Now that you have wands in hand and numerous pointless and pricey accessories in place, your family can roam the hallways of my home on a Quest for hidden objects. The Quest is always changing, as I like to keep it interesting for repeat visitors. Sometimes you will be searching for a lost sock. Other times, it may be an earring, or possibly a library book. Some days there may be a skill-based Quest, such as “Find Something We Can Eat for Dinner.” And then there are time-based Quests, like “Has Anyone Seen My Phone; It’s on Silent,” and “Where Are My Keys; I’m Not Even Kidding Right Now.” The wands are mostly useless for the Quests, but the kids will wave them like pageant queens on Red Bull, and be just as excited, to the point of incoherency, nonetheless.

The Quests end either when the object is found OR you and your spouse contemplate a trial separation and/or the logistics of surrendering your children on the steps of the nearest fire station. As lifeguard/concierge/Quest-creator of Little Bear Hut, I can give you directions. But I cannot be held liable for any domestic disturbances that occur as the result of a Quest. You brought those issues with you, so don’t be trying to make your dysfunction my problem, you got it? This is a waterpark, not Family Court.

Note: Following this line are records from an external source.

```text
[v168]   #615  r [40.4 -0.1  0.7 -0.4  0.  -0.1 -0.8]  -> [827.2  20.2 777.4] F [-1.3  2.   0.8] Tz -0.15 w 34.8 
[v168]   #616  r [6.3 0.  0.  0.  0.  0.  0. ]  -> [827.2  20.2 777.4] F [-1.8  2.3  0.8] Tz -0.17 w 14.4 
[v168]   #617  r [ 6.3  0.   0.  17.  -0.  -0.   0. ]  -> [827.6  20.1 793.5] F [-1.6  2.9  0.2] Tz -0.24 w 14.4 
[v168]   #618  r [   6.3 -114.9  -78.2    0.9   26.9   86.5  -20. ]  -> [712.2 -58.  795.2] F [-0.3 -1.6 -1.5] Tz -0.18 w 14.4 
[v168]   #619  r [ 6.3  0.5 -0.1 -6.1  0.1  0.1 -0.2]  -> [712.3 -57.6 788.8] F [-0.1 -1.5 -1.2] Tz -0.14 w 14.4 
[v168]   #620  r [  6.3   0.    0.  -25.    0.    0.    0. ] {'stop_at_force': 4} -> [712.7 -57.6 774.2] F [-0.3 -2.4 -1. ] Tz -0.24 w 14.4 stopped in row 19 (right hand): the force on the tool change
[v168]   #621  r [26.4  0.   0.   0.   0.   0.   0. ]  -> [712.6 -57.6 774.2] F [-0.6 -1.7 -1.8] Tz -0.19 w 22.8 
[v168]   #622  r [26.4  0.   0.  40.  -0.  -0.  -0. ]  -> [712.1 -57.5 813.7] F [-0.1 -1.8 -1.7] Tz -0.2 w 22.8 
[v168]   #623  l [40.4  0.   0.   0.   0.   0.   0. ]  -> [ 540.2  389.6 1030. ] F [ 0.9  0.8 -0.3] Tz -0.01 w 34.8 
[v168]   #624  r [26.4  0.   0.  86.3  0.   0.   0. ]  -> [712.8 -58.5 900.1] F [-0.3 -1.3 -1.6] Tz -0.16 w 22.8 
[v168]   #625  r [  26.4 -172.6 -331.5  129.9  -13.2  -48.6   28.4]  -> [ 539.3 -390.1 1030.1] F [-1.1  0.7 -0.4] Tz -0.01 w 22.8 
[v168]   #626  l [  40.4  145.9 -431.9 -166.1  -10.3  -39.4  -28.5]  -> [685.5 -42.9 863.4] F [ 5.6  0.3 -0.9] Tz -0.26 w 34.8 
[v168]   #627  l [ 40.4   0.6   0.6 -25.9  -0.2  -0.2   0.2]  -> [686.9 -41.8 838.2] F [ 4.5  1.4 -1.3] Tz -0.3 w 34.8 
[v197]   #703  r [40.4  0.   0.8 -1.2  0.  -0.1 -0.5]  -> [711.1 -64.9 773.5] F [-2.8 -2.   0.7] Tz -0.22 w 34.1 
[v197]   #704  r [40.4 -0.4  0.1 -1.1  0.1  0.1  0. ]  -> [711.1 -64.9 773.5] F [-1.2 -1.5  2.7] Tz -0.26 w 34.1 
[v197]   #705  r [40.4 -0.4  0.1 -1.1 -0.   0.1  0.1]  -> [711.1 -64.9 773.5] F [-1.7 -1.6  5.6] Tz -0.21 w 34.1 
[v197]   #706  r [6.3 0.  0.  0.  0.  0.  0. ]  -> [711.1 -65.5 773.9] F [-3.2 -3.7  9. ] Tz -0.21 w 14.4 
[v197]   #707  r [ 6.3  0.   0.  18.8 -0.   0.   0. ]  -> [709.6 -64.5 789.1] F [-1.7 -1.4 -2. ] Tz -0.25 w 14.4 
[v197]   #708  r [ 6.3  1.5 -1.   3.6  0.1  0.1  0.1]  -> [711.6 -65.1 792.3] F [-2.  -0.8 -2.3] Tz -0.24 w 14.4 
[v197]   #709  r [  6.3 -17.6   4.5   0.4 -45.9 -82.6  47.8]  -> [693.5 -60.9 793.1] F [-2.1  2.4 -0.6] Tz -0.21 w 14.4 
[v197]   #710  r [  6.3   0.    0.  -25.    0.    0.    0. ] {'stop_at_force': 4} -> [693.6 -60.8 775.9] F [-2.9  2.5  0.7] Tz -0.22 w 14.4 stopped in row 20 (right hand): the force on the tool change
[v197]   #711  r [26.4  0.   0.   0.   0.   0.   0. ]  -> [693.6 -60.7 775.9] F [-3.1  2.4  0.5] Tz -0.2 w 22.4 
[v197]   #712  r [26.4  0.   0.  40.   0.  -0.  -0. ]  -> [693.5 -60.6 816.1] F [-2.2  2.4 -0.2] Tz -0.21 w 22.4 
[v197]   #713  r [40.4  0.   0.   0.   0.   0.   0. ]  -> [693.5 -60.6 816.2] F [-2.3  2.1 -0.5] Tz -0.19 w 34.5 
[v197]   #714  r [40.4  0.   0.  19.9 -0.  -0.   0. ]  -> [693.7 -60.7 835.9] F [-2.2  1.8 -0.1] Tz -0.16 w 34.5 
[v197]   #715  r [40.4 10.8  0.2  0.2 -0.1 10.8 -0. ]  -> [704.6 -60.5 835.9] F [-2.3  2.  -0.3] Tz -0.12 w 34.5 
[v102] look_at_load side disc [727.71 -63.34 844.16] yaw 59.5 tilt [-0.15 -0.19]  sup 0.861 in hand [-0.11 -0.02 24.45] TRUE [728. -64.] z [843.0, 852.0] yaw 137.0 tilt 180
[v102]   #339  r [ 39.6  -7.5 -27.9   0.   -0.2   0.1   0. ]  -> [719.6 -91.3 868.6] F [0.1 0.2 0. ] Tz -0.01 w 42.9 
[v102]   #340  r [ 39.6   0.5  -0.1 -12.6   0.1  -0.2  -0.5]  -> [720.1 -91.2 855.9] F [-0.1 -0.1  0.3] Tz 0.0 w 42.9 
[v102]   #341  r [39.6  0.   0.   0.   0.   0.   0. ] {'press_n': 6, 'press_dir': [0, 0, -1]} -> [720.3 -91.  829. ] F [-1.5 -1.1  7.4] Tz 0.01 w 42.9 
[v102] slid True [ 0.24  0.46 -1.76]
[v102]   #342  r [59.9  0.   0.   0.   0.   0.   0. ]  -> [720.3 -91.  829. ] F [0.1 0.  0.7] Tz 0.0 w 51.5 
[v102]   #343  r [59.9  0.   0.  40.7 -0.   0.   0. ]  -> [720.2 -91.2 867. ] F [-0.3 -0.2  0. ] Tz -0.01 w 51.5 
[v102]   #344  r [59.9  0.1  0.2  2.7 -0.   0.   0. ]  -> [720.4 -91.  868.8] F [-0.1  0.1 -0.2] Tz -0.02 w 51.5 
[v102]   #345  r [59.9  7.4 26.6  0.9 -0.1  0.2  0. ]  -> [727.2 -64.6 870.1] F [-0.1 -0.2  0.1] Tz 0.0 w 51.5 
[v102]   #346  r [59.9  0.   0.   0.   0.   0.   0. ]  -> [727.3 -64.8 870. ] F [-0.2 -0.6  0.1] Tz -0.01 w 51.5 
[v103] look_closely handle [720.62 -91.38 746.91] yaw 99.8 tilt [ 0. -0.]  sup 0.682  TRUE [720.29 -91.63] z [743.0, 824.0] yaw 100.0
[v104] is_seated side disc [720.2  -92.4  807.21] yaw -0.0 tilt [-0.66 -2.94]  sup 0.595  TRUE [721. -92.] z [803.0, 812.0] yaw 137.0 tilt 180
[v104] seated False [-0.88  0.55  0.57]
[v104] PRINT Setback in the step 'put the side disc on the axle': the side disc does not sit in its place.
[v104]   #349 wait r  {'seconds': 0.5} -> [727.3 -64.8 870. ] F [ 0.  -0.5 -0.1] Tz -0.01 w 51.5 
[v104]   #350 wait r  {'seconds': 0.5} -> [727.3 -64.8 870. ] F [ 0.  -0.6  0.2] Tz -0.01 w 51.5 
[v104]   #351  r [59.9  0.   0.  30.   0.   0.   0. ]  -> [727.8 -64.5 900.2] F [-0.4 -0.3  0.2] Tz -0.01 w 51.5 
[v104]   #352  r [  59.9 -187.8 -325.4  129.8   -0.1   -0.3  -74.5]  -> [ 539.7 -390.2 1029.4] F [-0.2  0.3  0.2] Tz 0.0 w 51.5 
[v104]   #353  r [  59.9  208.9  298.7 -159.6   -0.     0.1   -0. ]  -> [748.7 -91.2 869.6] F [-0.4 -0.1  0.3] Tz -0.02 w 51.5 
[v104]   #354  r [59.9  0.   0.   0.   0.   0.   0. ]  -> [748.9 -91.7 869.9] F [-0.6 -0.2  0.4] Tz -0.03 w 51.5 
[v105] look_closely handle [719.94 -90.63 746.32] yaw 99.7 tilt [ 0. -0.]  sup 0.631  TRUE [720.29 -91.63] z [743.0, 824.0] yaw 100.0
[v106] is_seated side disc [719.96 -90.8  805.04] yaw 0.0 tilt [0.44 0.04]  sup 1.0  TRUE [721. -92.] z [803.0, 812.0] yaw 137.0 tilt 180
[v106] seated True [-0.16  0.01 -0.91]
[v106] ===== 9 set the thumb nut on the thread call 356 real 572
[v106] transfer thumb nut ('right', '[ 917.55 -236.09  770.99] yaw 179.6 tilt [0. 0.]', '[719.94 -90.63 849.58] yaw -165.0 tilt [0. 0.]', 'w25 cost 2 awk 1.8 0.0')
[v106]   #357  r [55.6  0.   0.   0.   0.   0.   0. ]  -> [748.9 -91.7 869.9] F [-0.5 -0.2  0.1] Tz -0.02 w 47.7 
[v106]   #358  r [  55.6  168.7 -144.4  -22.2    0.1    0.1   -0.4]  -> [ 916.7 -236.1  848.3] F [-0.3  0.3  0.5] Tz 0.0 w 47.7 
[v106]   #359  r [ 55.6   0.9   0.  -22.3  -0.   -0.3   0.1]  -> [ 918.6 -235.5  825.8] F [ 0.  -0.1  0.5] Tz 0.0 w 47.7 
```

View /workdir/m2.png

Also included in the price of admission is to have at least one member of your party mauled by a stroller. I find that it’s best to save this activity for last, as all the previous activities will reveal who you would most like to see in a stroller showdown. Some families like to “vote someone off the island,” so to speak. We’ve also actually had some guests volunteer themselves for a stroller mauling! It’s attention to details like this that really make your experience authentic and memorable. I’m sure it goes without saying, but I’ve got to cover my bases here and tell you that I cannot be held liable for any injuries sustained as a result of being mauled by a stroller. These types of incidents are usually of the hit-and-run variety anyway, and stroller operators are generally a very entitled and unreasonable sort of people. In my experience, it’s best just to take the mauling and move on. You can’t win a fight when your opponent’s weapon is a baby.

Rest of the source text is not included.